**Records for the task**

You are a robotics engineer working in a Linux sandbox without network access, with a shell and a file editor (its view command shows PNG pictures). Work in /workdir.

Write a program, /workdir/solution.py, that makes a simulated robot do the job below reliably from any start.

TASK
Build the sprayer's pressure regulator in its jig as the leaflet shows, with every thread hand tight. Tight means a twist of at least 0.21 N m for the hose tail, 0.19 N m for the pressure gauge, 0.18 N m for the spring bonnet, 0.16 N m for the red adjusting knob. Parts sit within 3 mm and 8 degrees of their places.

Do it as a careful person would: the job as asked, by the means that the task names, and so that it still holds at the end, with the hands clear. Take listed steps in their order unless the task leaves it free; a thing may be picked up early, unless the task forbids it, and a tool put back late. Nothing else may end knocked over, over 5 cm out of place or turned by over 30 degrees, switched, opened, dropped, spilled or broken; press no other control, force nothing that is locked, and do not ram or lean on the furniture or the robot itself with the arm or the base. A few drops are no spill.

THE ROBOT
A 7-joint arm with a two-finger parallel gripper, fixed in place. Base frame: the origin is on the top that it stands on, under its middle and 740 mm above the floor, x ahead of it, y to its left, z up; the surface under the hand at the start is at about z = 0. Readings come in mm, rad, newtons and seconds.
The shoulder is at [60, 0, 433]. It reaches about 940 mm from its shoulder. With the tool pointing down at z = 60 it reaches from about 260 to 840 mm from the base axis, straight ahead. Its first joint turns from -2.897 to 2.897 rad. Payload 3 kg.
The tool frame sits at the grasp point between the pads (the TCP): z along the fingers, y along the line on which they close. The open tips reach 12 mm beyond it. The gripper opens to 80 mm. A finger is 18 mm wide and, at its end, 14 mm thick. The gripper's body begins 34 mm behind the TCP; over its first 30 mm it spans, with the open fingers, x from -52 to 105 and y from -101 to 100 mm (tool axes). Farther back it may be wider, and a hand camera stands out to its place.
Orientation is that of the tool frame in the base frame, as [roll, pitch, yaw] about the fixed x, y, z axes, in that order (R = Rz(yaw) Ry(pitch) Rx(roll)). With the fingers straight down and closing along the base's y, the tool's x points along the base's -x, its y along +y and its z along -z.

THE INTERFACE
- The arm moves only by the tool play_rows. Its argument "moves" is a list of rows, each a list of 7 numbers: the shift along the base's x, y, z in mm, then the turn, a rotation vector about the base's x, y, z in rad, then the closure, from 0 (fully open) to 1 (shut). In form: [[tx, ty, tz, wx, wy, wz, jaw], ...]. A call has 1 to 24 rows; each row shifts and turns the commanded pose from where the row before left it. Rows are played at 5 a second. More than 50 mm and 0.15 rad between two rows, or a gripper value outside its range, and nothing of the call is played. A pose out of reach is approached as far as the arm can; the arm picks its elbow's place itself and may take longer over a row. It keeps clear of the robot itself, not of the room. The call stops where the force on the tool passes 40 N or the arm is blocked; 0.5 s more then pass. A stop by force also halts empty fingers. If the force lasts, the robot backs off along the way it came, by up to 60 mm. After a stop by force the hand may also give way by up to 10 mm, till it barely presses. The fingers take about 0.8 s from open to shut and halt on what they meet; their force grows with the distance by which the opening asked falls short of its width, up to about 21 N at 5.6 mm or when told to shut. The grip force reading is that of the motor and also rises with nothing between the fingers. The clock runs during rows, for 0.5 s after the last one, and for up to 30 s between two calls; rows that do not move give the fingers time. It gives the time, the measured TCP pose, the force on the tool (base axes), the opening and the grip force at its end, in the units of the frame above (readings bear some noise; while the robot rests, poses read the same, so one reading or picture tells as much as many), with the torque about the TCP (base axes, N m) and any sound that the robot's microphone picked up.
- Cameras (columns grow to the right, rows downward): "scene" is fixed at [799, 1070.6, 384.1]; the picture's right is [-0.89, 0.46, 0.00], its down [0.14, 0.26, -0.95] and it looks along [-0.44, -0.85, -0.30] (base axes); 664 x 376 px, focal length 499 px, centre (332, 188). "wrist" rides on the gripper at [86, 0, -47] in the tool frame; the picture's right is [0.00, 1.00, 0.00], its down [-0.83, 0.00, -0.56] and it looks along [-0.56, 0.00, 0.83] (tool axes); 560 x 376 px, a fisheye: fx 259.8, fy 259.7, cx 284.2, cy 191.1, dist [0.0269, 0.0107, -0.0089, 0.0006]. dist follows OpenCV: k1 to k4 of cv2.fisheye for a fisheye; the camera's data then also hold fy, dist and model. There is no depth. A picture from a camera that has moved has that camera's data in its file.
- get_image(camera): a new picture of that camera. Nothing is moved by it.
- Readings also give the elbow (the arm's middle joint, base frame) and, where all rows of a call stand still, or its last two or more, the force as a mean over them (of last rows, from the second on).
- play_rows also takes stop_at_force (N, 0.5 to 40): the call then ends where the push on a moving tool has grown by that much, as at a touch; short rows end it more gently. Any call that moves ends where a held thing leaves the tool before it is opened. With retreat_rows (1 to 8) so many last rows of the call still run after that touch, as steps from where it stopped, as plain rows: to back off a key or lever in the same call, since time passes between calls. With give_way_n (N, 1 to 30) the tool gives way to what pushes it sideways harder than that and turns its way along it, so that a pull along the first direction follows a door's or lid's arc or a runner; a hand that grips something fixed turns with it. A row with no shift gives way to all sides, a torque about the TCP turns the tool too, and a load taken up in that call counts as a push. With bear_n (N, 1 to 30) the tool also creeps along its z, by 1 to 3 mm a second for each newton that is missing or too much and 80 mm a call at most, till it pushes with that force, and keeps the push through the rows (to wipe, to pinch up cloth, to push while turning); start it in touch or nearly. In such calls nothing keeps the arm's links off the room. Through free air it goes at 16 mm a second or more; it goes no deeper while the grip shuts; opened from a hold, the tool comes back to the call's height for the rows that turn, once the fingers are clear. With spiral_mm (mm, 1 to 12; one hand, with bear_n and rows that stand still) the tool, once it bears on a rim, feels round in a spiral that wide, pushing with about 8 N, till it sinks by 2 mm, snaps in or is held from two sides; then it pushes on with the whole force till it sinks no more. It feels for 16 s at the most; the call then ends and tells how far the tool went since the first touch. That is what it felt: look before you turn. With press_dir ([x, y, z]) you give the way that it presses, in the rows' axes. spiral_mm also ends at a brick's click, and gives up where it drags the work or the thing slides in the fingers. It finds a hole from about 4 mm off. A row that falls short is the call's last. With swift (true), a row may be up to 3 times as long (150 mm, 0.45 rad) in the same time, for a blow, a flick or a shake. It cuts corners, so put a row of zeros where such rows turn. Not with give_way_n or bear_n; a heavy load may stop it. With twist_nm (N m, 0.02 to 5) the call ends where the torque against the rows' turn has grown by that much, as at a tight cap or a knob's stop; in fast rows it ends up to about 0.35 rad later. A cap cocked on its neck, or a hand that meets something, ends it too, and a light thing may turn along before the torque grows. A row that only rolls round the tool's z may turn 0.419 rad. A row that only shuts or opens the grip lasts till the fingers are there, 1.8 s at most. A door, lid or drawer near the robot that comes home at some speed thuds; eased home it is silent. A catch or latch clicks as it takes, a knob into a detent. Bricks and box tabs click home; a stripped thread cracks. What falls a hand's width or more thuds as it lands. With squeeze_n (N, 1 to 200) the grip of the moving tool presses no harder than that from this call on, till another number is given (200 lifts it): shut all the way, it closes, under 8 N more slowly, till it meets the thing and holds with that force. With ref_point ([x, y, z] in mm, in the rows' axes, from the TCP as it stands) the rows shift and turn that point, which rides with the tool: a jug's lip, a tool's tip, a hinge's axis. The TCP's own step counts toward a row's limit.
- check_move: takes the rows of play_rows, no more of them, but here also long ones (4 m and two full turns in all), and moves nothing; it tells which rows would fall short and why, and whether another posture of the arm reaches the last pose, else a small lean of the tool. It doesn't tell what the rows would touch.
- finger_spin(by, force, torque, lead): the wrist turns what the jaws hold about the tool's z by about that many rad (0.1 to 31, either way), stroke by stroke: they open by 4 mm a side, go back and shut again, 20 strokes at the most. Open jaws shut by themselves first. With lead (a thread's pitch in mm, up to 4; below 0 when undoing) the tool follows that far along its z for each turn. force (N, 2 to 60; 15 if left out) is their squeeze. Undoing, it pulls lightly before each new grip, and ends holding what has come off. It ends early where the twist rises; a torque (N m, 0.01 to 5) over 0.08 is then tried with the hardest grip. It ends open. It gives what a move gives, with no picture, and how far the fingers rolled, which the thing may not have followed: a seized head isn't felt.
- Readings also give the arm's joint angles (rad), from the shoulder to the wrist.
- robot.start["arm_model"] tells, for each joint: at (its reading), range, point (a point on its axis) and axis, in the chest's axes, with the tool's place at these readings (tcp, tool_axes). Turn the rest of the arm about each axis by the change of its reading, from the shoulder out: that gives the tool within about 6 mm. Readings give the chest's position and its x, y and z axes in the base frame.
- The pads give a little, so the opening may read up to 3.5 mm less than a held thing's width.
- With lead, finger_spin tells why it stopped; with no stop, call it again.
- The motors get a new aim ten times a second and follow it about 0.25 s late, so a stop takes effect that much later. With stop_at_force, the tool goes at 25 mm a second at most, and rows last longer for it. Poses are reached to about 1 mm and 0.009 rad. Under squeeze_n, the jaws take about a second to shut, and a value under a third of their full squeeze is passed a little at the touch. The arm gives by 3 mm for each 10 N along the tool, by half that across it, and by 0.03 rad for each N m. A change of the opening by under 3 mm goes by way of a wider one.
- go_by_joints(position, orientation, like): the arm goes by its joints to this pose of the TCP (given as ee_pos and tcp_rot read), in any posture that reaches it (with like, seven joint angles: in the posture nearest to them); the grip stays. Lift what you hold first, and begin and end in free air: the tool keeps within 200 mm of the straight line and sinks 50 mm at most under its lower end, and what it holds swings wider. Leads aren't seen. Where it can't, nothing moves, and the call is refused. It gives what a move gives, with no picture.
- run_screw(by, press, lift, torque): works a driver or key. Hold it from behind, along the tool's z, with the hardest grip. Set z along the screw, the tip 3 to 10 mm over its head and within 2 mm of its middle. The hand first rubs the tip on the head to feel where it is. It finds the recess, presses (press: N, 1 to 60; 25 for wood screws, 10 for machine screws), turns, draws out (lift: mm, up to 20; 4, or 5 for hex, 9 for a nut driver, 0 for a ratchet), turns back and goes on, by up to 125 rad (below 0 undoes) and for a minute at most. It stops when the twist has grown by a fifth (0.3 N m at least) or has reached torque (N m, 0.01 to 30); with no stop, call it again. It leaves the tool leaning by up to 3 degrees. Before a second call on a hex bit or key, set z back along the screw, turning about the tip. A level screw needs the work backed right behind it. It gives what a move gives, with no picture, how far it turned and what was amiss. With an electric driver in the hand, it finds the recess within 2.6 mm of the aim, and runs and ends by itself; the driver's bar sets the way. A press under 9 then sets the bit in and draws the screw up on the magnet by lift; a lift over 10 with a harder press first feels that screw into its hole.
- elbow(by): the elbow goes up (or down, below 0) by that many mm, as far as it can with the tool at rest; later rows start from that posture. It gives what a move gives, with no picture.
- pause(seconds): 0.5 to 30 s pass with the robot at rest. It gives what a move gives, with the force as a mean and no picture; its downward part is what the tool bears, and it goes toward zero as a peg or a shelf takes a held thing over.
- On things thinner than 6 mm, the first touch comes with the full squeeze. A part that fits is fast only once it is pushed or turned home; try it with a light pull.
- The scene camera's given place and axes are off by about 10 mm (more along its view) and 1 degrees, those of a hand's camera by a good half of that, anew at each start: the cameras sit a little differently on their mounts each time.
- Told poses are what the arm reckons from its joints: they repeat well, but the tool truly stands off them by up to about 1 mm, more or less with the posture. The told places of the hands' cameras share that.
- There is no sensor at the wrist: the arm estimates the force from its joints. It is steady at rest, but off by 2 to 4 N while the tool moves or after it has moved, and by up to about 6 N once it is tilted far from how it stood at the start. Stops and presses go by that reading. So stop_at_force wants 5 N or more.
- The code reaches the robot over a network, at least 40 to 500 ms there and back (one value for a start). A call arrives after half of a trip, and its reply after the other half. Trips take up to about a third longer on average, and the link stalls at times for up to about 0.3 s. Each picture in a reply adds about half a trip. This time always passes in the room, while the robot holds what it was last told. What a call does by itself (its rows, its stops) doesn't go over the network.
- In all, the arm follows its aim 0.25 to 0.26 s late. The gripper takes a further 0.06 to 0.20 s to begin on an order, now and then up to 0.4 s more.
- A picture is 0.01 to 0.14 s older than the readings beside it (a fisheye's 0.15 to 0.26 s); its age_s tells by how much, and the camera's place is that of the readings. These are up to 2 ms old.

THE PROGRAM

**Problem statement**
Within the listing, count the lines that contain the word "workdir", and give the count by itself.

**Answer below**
2